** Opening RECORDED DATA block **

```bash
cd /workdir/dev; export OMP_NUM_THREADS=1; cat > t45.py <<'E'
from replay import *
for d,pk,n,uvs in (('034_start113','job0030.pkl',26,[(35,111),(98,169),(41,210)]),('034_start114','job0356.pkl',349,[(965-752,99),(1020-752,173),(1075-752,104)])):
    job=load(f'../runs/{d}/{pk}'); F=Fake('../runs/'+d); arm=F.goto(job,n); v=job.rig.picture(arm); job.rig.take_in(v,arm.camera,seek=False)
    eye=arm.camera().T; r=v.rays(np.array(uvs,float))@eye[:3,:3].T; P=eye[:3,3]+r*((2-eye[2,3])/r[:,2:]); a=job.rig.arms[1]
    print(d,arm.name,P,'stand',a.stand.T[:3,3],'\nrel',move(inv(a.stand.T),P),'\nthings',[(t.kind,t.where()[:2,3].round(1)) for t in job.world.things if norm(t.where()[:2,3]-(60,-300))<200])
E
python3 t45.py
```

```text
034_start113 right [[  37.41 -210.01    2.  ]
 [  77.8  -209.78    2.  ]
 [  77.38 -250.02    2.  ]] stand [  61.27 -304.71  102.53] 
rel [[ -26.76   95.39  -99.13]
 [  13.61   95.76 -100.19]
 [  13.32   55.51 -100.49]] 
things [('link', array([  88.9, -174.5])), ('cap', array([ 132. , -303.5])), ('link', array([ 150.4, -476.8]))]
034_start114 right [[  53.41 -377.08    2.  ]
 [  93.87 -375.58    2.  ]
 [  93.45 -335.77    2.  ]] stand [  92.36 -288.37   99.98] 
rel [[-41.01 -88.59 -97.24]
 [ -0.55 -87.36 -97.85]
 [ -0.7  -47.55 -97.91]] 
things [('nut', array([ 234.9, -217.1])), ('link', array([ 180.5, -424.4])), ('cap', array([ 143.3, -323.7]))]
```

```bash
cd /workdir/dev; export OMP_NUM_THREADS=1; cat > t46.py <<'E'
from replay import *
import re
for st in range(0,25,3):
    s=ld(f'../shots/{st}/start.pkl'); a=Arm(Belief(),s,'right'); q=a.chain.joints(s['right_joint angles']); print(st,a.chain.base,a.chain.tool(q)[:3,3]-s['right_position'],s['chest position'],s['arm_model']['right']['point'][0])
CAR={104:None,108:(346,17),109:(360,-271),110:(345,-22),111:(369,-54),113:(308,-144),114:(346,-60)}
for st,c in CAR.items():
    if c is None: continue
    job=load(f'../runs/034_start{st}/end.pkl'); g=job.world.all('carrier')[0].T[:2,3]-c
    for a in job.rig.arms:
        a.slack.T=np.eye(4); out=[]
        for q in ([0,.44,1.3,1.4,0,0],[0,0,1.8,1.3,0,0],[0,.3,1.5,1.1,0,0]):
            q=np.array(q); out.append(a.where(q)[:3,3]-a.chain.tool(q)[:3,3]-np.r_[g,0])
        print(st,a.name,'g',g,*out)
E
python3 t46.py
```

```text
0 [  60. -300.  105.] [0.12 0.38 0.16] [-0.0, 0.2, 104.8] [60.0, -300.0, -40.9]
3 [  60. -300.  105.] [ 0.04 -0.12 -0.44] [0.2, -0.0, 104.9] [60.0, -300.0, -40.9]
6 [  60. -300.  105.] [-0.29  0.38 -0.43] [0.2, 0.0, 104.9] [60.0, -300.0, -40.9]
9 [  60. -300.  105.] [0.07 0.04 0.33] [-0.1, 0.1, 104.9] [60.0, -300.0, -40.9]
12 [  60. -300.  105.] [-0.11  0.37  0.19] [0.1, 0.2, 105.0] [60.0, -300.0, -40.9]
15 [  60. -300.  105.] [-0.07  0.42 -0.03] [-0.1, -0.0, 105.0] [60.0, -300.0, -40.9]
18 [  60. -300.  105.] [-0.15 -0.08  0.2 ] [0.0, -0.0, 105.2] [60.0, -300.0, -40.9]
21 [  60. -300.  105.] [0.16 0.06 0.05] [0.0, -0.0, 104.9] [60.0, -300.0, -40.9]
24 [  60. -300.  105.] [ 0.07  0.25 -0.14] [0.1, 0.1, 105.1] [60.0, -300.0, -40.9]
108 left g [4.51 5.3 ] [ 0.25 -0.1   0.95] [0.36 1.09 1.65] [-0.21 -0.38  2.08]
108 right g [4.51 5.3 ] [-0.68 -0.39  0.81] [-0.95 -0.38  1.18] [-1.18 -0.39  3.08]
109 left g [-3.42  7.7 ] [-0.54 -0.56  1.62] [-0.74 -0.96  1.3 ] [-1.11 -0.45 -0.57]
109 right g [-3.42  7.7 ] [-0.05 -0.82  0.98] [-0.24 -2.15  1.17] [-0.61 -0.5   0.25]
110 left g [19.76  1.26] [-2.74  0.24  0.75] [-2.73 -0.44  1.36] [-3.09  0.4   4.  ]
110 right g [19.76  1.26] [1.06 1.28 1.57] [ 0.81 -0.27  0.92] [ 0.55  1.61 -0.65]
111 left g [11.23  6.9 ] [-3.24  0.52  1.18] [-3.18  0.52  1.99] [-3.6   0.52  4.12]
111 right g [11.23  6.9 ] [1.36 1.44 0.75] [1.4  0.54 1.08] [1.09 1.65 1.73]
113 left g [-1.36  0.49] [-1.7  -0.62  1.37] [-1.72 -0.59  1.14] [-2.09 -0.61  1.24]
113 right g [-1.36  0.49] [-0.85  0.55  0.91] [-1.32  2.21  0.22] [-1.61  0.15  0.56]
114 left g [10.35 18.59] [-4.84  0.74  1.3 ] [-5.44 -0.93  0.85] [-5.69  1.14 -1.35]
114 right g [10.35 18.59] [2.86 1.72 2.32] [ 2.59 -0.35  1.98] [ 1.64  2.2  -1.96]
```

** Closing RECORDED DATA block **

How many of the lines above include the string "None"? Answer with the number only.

2